How Much Does an F-35 Actually Cost? Up to $337 Million—Apiece—for the Navy Version
(Source: War in Boring blog; posted July 27, 2014)
By Winslow Wheeler, Director, Straus Defense Project at POGO)
The F-35 is not just the most expensive warplane ever, it’s the most expensive weapons program ever. But to find out exactly how much a single F-35 costs, we analyzed the newest and most authoritative data.

Here’s how much we’re paying:

A single Air Force F-35A costs a whopping $148 million. One Marine Corps F-35B costs an unbelievable $251 million. A lone Navy F-35C costs a mind-boggling $337 million. Average the three models together, and a “generic” F-35 costs $178 million.

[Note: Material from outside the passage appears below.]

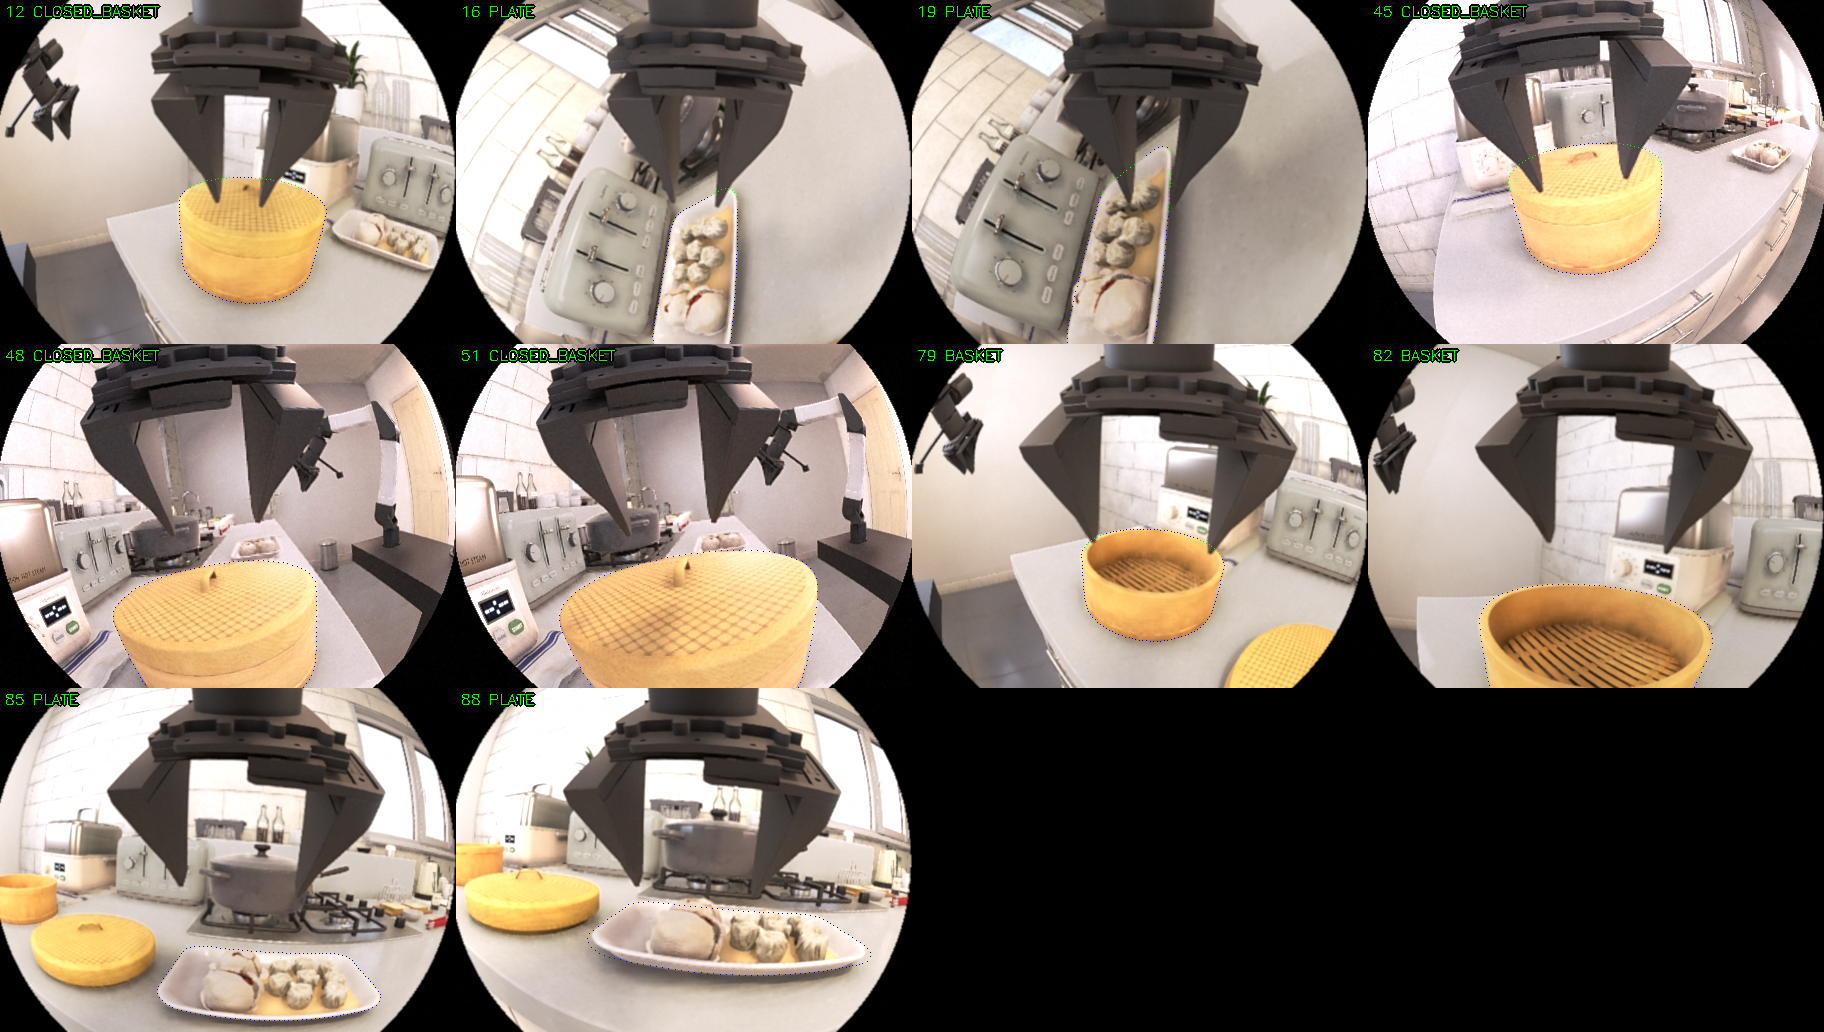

It gets worse. These are just the production costs. Additional expenses for research, development, test and evaluation are not included. The dollars are 2015 dollars. This data was just released by the Senate Appropriations Committee in its report for the Pentagon’s 2015 appropriations bill.

Except for the possibility that the F-35 Joint Program Office might complain that the F-35A number might be a little too low, these numbers are about as complete, accurate and authoritative as they can be.

Moreover, each of the other defense committees on Capitol Hill agree or—with one exception—think each model will be more expensive. The Pentagon’s numbers for these unit costs—in every case—are higher.

The methodology for calculating these F-35 unit costs is straightforward. Both the president’s budget and each of four congressional defense committees publish the amounts to be authorized or appropriated for each model of the F-35, including the number of aircraft to be bought.

The rest is simple arithmetic: Divide the total dollars for each model by the quantity.


(Source: Congressional committees for data, Winslow Wheeler for analysis)


Purchase price

There are just two things F-35 watchers need to be careful about.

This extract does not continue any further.